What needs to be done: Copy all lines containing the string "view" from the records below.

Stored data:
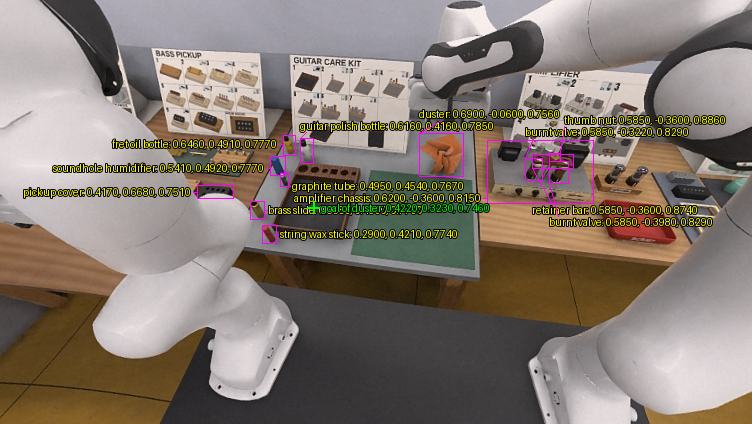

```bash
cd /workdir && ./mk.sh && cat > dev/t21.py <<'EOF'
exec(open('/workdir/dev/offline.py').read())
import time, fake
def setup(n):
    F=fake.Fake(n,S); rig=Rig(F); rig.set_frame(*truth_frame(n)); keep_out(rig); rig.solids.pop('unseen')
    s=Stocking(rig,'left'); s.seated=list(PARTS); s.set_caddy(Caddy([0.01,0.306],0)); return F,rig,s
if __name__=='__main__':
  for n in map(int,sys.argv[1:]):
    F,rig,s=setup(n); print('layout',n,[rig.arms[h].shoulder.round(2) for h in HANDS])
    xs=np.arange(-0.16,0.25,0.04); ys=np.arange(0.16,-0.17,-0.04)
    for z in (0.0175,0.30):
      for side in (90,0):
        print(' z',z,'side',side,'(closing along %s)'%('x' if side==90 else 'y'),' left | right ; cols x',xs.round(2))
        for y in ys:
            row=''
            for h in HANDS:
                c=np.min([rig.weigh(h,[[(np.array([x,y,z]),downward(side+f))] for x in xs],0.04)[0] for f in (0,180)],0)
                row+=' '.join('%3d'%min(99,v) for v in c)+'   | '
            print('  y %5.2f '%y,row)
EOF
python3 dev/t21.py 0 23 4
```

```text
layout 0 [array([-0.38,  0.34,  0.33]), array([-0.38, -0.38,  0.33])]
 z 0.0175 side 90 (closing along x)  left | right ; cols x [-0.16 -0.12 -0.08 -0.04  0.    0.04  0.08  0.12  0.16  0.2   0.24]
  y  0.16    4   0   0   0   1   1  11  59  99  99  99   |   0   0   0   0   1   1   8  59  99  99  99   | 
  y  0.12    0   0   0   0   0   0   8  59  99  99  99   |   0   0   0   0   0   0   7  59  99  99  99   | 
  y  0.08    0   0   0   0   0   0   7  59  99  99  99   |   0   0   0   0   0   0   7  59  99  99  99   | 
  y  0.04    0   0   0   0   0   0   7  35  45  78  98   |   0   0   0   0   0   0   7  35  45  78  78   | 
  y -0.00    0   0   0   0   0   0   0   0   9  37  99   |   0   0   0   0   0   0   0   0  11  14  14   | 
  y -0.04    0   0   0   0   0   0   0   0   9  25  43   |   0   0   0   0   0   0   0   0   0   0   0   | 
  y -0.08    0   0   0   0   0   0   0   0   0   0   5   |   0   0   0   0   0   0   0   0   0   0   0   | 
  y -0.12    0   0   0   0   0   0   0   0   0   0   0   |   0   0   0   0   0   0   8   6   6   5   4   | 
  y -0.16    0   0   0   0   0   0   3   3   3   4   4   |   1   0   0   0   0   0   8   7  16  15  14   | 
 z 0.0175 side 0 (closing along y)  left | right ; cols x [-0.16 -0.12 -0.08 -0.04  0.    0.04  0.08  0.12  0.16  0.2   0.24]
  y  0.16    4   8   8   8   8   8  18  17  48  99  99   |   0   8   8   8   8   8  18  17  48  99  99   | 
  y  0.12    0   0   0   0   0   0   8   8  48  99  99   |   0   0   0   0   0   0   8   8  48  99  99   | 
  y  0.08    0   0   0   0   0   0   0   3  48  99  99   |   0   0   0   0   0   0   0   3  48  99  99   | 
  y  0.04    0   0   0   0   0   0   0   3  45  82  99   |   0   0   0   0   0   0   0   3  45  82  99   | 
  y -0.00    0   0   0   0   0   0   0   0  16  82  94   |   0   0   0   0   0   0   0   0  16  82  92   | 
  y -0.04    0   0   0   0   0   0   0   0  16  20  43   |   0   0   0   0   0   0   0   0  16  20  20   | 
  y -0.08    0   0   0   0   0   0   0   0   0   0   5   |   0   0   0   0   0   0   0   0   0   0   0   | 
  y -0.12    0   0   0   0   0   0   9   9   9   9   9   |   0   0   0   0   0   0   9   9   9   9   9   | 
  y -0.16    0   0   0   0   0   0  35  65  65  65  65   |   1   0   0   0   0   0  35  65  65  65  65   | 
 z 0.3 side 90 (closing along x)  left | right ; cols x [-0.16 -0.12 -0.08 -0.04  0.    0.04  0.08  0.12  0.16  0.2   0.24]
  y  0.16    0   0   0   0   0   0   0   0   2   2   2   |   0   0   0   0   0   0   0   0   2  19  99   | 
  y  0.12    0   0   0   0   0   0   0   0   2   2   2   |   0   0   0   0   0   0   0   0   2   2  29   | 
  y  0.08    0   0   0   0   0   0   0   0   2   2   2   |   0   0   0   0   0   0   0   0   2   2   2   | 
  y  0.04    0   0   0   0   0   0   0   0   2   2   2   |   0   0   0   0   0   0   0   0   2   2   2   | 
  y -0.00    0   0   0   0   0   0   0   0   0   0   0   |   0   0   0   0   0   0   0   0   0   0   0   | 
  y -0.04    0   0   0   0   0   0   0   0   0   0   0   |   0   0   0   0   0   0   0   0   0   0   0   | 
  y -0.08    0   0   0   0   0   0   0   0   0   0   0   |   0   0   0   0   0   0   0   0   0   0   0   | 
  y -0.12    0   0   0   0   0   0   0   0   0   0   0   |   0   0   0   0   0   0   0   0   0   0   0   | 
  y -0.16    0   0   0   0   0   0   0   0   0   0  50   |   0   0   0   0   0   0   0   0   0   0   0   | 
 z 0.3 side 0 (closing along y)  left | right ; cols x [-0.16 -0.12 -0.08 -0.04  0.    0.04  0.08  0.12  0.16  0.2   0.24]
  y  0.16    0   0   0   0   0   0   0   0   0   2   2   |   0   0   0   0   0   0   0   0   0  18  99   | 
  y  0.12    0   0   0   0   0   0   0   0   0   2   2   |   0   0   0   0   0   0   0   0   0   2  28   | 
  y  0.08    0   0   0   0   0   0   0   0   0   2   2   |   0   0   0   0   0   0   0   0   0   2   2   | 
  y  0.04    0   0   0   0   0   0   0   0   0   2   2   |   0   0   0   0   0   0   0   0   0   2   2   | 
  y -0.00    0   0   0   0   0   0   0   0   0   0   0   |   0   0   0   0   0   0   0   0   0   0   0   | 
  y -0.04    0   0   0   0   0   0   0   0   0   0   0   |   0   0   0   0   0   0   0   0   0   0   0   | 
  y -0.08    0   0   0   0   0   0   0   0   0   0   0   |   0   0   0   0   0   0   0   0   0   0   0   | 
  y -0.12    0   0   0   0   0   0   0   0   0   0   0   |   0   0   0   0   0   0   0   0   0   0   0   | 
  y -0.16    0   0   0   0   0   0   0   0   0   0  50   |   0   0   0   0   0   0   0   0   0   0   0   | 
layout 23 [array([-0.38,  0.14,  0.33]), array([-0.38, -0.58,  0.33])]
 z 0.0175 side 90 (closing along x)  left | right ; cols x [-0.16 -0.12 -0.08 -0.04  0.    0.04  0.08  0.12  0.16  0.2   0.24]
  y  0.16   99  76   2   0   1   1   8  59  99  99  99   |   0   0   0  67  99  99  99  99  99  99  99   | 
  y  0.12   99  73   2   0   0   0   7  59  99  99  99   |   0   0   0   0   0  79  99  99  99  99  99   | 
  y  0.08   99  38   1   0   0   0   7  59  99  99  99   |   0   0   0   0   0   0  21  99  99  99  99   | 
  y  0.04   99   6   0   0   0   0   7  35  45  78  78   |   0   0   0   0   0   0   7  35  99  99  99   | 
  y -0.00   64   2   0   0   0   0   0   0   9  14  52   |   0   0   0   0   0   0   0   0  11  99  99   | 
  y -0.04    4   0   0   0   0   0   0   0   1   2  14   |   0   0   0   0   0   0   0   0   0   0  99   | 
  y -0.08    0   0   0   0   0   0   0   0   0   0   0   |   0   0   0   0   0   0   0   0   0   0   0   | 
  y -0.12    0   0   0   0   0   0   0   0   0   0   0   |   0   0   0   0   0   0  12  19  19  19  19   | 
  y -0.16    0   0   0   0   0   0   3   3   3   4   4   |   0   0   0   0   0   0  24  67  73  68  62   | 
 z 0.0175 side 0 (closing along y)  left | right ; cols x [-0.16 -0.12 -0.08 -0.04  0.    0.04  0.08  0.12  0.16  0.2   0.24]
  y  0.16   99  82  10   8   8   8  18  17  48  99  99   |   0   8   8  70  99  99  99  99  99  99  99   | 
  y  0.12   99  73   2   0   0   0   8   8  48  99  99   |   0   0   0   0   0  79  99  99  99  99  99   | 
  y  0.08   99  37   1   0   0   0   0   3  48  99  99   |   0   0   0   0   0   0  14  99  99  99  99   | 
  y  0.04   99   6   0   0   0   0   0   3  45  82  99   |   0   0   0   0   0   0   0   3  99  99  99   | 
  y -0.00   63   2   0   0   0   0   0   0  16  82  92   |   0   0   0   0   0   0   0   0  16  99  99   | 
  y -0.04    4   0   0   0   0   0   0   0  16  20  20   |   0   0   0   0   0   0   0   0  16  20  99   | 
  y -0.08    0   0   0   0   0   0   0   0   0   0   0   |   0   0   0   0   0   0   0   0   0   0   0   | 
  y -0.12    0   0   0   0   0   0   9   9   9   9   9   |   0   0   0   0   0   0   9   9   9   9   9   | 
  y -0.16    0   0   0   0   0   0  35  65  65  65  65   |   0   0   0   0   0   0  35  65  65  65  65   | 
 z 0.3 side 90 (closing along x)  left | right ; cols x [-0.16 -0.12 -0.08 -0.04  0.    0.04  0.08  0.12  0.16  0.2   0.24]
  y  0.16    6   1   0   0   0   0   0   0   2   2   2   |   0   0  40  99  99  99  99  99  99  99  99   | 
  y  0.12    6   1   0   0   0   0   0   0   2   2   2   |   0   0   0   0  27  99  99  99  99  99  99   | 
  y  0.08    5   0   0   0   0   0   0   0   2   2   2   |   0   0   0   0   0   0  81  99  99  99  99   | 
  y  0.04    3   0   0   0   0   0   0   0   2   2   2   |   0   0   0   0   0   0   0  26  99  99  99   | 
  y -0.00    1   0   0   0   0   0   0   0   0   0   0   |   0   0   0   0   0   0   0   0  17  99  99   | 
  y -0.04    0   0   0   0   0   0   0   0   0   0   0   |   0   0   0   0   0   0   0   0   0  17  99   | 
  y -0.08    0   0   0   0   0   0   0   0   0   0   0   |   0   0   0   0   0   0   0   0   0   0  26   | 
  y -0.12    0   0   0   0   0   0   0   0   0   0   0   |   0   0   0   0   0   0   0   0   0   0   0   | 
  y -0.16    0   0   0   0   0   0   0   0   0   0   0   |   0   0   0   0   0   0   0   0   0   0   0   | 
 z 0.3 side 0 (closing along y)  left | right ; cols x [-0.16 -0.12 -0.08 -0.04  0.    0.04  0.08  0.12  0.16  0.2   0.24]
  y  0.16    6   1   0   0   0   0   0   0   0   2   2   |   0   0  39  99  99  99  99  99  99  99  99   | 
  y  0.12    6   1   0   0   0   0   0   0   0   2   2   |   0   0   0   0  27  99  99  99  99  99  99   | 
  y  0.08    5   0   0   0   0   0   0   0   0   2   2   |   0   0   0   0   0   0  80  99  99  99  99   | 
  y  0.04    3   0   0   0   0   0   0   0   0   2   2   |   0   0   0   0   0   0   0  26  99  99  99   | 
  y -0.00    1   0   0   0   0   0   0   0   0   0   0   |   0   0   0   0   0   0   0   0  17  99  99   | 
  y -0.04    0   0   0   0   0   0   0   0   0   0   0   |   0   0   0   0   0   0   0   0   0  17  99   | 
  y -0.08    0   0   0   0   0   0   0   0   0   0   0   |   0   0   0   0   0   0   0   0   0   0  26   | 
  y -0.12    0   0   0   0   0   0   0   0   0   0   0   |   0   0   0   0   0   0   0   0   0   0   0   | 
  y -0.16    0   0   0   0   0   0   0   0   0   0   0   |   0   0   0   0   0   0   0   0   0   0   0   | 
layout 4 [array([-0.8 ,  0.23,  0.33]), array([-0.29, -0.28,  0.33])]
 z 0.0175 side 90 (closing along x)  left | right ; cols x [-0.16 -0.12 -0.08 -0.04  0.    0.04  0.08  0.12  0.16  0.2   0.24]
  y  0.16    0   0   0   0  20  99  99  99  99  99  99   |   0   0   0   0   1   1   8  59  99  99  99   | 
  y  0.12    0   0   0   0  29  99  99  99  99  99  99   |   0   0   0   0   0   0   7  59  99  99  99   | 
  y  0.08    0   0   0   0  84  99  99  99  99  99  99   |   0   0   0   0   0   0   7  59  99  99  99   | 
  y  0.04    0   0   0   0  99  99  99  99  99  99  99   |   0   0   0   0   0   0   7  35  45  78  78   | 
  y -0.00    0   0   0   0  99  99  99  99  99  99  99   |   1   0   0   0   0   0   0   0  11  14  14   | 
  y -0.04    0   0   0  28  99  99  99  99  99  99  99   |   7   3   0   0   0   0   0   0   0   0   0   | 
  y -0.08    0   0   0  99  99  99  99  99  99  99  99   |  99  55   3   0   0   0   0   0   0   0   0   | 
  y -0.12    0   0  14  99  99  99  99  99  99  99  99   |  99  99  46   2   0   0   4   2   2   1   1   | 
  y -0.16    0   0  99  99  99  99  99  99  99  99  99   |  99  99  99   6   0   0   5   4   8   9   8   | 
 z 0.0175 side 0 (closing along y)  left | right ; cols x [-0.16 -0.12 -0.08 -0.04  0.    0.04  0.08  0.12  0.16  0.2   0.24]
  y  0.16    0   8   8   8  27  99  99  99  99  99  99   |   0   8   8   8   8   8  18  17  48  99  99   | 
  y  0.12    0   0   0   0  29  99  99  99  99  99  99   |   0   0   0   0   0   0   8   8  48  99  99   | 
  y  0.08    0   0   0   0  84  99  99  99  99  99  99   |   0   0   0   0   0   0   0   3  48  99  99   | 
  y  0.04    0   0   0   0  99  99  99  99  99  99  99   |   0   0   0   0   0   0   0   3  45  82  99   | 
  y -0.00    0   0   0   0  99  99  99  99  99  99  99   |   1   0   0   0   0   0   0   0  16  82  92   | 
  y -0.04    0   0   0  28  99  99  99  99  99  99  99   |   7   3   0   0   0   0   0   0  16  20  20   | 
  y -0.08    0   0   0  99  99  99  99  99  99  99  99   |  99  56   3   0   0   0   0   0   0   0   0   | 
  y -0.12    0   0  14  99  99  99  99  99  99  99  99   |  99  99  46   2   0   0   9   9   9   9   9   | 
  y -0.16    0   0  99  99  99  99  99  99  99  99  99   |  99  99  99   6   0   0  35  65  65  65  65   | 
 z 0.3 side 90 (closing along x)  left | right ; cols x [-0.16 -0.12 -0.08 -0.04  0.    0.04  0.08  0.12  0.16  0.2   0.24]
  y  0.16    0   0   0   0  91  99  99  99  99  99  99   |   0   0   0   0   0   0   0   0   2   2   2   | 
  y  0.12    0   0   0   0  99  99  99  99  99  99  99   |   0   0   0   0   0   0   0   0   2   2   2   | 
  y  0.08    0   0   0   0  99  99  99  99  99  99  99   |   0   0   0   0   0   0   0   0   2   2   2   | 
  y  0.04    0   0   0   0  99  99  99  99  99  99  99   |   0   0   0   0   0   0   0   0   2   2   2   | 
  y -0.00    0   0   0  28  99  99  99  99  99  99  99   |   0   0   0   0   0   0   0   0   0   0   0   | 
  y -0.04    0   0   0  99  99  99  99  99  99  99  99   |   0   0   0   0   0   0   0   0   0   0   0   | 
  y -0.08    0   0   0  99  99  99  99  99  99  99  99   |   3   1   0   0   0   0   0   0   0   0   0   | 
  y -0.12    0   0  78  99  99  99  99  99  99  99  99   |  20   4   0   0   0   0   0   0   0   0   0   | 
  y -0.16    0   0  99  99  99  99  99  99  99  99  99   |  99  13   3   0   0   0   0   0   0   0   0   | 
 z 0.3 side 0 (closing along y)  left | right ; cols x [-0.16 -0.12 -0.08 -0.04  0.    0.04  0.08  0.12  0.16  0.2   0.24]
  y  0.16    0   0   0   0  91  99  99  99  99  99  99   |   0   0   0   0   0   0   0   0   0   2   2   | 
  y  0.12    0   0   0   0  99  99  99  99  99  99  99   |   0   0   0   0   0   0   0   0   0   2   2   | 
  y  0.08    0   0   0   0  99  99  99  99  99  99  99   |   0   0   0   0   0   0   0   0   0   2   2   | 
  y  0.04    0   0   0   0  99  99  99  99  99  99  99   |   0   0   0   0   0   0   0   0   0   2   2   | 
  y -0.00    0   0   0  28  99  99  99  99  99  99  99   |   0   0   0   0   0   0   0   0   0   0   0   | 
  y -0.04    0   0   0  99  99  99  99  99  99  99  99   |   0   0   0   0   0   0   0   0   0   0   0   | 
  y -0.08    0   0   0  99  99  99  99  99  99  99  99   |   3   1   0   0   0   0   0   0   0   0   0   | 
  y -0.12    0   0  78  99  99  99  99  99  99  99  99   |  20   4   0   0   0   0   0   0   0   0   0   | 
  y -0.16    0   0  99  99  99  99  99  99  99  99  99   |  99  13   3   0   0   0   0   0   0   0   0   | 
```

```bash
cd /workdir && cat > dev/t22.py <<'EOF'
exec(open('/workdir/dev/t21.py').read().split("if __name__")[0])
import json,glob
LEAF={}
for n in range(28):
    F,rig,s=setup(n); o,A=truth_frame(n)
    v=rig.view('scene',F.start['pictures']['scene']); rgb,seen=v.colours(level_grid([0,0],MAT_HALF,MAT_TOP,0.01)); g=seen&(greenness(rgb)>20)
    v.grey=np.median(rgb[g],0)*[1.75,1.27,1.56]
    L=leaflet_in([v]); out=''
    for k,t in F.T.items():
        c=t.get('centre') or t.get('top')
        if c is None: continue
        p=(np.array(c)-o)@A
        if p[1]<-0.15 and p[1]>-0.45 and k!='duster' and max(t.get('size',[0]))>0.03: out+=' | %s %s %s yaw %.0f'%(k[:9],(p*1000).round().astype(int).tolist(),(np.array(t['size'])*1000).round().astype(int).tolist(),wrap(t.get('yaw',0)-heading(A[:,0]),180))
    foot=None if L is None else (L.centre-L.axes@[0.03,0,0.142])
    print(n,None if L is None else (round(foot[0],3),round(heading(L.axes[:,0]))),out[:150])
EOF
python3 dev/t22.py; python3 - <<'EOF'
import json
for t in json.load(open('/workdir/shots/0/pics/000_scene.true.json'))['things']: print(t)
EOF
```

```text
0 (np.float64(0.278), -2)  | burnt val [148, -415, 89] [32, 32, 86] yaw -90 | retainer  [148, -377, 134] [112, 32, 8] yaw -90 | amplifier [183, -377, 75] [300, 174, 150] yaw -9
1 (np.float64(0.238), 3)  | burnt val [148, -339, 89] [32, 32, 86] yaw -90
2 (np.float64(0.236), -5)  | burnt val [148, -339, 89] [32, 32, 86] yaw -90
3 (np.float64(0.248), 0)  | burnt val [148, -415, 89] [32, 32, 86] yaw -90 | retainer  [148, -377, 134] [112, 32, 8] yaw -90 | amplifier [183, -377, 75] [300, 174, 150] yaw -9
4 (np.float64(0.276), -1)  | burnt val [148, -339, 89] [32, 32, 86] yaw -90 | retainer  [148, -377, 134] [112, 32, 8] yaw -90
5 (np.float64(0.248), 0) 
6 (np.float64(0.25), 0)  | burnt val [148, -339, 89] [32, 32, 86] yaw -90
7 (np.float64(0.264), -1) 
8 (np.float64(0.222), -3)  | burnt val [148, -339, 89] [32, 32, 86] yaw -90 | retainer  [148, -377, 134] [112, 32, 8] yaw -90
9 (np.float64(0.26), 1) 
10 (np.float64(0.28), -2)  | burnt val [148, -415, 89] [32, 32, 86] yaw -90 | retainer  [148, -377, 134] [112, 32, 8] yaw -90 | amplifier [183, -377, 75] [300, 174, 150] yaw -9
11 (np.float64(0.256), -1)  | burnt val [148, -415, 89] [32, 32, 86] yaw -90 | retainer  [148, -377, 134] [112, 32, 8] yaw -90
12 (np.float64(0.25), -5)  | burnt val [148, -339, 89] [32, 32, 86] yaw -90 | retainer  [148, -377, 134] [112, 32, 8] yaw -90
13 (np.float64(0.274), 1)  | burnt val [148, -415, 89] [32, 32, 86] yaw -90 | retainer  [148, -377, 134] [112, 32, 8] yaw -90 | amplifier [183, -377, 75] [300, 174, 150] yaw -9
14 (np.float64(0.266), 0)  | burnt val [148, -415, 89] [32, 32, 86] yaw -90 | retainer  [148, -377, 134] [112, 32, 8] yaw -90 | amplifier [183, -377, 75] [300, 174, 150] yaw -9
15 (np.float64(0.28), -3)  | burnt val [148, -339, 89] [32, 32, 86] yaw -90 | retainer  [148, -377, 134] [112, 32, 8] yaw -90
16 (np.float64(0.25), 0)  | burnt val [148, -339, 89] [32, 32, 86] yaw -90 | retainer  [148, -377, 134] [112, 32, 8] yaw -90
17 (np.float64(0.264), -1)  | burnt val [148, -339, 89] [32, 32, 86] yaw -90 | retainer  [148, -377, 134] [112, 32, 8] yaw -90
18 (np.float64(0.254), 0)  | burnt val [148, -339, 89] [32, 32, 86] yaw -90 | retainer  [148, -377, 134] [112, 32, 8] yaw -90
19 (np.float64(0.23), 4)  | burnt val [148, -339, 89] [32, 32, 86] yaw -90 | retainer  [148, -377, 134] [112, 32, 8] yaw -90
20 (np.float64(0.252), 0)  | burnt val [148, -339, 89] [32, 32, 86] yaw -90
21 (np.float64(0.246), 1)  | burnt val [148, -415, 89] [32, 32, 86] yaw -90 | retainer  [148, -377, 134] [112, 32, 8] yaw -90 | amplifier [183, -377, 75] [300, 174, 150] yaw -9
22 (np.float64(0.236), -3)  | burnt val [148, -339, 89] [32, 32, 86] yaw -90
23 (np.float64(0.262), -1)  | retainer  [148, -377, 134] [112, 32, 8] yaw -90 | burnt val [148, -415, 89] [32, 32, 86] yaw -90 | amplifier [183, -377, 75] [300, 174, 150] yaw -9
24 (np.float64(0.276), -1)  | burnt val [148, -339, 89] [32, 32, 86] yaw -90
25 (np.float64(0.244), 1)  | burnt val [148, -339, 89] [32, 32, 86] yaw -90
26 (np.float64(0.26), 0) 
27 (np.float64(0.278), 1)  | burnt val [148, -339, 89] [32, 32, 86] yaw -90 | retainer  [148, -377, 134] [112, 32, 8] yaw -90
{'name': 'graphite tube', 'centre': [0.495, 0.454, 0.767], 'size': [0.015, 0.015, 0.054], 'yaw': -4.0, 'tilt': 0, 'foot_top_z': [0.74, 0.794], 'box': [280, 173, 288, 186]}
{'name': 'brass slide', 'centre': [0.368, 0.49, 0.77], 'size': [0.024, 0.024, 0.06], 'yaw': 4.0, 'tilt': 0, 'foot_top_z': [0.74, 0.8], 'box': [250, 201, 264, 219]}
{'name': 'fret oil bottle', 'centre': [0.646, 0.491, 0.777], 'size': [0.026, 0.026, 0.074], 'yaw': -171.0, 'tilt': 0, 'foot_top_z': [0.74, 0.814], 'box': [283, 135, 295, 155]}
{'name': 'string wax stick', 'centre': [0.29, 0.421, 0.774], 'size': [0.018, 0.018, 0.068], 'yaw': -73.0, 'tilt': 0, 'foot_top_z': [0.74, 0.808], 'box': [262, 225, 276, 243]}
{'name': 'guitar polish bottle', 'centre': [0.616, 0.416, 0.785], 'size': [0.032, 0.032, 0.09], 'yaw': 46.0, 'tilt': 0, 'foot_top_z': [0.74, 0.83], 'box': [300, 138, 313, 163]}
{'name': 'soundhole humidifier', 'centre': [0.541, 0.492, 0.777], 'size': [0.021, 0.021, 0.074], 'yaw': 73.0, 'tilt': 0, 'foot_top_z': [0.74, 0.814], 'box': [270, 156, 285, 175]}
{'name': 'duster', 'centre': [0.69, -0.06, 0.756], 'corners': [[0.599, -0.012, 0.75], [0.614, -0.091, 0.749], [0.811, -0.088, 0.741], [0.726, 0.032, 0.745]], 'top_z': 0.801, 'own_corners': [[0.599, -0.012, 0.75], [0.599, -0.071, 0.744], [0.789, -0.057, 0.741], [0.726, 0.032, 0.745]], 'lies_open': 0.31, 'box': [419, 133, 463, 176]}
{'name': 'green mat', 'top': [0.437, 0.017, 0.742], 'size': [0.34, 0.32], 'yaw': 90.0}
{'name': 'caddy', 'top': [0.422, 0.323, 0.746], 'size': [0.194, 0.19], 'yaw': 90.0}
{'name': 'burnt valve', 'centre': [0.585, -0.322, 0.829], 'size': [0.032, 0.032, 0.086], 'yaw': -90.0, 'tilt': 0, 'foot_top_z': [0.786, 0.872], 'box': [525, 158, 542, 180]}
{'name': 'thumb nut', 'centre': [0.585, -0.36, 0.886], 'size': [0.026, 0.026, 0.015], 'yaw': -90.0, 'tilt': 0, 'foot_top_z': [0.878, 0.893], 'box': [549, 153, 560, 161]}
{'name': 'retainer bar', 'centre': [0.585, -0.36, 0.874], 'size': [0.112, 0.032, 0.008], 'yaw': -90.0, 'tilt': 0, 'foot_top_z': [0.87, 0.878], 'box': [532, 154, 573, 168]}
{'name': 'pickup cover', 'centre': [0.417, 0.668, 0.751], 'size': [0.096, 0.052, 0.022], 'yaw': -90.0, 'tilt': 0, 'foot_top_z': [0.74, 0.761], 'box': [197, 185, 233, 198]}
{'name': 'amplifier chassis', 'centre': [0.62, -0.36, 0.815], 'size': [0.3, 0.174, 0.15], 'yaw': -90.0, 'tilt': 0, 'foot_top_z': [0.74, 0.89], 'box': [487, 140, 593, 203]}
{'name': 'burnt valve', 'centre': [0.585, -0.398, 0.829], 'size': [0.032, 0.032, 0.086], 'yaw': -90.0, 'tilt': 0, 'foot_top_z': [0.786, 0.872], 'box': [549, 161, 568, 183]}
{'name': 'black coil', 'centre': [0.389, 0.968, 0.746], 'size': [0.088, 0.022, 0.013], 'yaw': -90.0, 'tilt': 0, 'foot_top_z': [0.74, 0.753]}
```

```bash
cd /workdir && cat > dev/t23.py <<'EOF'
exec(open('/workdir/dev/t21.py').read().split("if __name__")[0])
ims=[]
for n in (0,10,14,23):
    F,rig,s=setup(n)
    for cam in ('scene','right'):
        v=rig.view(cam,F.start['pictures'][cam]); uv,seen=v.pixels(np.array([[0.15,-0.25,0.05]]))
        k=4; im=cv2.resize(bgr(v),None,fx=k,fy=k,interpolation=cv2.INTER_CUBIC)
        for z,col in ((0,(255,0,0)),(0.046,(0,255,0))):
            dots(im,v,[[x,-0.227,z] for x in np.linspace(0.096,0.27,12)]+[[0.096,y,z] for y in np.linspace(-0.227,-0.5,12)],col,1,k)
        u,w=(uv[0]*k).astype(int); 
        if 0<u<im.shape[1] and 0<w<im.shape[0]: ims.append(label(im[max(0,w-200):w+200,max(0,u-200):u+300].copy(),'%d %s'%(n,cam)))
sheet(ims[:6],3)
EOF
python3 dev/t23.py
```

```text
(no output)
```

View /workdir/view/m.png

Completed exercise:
    v=rig.view('scene',F.start['pictures']['scene']); rgb,seen=v.colours(level_grid([0,0],MAT_HALF,MAT_TOP,0.01)); g=seen&(greenness(rgb)>20)
        v=rig.view(cam,F.start['pictures'][cam]); uv,seen=v.pixels(np.array([[0.15,-0.25,0.05]]))
View /workdir/view/m.png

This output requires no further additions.